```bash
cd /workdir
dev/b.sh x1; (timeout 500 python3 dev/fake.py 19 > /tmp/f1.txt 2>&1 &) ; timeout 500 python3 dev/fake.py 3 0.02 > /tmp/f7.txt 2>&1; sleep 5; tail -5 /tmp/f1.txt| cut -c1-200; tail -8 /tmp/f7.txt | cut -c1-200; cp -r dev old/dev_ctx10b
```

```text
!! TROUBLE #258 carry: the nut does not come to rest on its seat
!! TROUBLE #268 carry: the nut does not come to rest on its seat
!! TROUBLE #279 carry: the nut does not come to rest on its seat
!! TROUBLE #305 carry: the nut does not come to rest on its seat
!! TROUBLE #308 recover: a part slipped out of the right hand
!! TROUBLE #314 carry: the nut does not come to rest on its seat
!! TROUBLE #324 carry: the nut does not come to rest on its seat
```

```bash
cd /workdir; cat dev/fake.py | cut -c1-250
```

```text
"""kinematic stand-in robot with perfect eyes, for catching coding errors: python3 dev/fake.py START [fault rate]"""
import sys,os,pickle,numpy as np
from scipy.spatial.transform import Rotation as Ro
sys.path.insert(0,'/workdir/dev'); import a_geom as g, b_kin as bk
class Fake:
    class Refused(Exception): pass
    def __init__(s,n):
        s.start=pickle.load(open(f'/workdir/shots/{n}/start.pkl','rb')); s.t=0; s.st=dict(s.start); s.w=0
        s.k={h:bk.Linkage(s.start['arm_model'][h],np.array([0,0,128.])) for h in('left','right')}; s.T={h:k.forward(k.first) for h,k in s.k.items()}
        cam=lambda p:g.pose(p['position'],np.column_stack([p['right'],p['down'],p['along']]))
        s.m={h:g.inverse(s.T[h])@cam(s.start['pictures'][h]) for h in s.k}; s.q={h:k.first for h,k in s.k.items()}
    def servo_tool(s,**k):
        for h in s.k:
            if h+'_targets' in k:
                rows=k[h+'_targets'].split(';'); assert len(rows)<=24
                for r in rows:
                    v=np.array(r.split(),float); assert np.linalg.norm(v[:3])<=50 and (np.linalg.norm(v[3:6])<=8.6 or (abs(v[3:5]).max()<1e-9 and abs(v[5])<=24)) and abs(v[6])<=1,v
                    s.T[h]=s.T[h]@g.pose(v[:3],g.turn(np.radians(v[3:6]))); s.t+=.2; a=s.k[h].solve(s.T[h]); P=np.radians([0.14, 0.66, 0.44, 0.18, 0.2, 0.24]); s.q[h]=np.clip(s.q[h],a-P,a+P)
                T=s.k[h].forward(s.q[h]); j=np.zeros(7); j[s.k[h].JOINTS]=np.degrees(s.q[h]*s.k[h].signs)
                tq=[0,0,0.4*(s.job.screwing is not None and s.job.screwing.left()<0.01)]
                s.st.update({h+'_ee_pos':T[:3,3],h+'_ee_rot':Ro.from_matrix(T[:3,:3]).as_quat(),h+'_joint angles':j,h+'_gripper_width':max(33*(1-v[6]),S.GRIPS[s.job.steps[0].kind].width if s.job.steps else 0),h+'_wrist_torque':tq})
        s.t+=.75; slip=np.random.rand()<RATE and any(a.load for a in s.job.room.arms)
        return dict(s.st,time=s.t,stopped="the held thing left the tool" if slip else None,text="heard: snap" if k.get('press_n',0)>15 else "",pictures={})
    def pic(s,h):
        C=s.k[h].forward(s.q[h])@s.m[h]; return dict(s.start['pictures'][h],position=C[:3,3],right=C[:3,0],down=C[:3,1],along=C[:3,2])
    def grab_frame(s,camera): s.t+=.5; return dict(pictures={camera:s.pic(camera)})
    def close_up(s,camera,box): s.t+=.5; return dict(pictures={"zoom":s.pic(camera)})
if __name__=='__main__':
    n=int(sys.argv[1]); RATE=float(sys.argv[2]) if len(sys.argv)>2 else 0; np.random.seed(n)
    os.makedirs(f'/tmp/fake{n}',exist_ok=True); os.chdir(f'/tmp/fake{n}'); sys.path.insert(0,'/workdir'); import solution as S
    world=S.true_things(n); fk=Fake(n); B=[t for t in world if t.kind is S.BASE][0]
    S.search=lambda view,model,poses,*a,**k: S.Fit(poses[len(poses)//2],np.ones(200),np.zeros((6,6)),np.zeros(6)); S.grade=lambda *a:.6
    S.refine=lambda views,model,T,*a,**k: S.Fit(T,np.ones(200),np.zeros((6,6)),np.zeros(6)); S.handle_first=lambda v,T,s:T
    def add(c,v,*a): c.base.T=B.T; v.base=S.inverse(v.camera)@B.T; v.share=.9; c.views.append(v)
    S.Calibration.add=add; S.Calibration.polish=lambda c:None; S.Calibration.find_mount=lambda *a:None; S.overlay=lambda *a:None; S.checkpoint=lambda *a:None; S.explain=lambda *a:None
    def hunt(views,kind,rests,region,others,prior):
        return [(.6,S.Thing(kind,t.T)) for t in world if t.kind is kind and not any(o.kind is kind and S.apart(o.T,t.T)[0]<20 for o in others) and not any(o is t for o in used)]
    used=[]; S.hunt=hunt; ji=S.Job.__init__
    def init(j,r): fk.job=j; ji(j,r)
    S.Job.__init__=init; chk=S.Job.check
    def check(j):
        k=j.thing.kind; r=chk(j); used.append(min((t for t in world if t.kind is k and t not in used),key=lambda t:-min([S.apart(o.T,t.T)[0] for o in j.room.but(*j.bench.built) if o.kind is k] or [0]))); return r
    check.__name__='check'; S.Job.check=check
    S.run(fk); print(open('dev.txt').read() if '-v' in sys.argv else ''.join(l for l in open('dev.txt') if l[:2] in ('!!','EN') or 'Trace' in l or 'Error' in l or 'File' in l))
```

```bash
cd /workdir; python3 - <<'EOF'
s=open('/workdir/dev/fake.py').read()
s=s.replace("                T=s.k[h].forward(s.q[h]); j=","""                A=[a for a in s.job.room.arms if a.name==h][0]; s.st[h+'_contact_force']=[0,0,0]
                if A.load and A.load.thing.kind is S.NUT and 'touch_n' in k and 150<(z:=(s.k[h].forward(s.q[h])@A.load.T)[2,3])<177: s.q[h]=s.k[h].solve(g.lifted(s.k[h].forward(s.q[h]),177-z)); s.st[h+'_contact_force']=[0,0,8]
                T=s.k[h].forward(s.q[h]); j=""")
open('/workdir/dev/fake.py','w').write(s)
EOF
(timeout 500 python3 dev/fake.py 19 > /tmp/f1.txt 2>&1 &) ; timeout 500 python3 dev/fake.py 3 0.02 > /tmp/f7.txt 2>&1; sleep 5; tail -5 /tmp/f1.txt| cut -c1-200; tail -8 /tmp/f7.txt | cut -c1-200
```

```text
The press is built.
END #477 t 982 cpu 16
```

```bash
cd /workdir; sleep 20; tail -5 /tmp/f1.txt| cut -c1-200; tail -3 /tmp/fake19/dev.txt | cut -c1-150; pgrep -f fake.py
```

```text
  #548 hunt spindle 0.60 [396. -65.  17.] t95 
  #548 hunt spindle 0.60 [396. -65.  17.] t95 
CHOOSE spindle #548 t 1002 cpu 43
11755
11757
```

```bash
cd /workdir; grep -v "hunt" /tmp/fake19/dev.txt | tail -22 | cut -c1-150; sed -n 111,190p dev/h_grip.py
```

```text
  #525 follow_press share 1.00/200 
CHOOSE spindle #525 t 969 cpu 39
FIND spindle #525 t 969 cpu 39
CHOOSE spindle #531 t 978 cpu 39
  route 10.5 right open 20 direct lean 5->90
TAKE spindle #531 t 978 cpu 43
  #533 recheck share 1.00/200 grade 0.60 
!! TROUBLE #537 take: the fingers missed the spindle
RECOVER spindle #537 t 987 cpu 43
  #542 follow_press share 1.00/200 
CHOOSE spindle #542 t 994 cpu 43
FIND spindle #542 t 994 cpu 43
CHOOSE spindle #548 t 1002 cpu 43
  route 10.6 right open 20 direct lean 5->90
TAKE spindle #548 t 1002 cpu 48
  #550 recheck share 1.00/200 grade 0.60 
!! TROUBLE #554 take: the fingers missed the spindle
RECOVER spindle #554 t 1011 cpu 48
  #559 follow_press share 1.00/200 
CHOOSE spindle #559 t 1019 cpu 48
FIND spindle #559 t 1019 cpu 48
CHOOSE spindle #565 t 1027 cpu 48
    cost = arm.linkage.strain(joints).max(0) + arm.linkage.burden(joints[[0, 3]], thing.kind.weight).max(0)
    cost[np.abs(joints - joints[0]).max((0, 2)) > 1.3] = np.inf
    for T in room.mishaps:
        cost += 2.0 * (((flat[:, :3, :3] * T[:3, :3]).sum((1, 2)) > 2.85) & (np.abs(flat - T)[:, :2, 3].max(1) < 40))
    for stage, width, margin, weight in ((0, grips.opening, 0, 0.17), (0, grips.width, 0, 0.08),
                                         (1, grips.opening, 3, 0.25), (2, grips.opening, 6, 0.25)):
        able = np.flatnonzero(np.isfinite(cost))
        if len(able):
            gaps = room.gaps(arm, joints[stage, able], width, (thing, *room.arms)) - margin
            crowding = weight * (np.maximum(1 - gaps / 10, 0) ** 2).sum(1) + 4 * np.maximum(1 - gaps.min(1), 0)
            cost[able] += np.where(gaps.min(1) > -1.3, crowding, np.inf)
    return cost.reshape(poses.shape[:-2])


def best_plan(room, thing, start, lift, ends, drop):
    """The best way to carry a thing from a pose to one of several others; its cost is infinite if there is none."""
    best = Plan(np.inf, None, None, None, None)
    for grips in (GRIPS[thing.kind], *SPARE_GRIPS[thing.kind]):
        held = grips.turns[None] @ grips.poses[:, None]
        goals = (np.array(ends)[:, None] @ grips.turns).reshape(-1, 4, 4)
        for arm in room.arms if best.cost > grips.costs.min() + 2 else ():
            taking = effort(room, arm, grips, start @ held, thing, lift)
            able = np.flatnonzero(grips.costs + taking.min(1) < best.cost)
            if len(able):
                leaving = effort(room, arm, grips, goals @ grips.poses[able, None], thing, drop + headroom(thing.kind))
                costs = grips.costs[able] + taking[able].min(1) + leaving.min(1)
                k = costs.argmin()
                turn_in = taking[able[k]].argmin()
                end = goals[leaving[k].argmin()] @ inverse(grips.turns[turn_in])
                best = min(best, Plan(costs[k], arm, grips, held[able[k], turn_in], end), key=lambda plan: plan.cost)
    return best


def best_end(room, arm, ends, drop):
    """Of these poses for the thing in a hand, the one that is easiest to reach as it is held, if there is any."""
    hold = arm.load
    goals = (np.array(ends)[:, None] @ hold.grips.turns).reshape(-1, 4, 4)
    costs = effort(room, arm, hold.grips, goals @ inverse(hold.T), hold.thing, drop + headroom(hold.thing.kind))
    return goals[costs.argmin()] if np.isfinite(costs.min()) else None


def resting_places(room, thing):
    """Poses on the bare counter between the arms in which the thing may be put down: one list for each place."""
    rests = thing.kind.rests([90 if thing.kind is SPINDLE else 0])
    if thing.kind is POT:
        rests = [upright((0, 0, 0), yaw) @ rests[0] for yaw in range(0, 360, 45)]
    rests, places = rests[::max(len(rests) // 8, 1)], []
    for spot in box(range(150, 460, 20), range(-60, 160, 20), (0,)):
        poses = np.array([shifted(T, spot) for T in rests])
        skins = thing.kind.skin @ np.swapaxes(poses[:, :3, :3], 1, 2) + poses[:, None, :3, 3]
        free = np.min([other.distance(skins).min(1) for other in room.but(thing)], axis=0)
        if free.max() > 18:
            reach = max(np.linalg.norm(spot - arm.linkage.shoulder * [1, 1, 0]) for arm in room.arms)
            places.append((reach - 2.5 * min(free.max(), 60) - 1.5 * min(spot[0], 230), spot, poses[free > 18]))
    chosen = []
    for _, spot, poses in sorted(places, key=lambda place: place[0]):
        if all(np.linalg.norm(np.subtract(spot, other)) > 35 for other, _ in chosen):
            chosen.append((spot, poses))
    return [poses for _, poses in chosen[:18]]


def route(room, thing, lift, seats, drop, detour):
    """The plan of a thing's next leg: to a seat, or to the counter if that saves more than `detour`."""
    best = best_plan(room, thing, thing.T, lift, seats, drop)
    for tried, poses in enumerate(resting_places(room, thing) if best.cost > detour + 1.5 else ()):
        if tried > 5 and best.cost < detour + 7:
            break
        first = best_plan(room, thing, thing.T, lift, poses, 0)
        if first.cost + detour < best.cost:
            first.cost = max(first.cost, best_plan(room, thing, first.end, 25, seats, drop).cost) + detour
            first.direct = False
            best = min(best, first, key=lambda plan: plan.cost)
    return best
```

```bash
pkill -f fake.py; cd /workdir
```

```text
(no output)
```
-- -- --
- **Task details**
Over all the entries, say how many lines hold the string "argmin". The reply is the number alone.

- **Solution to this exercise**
4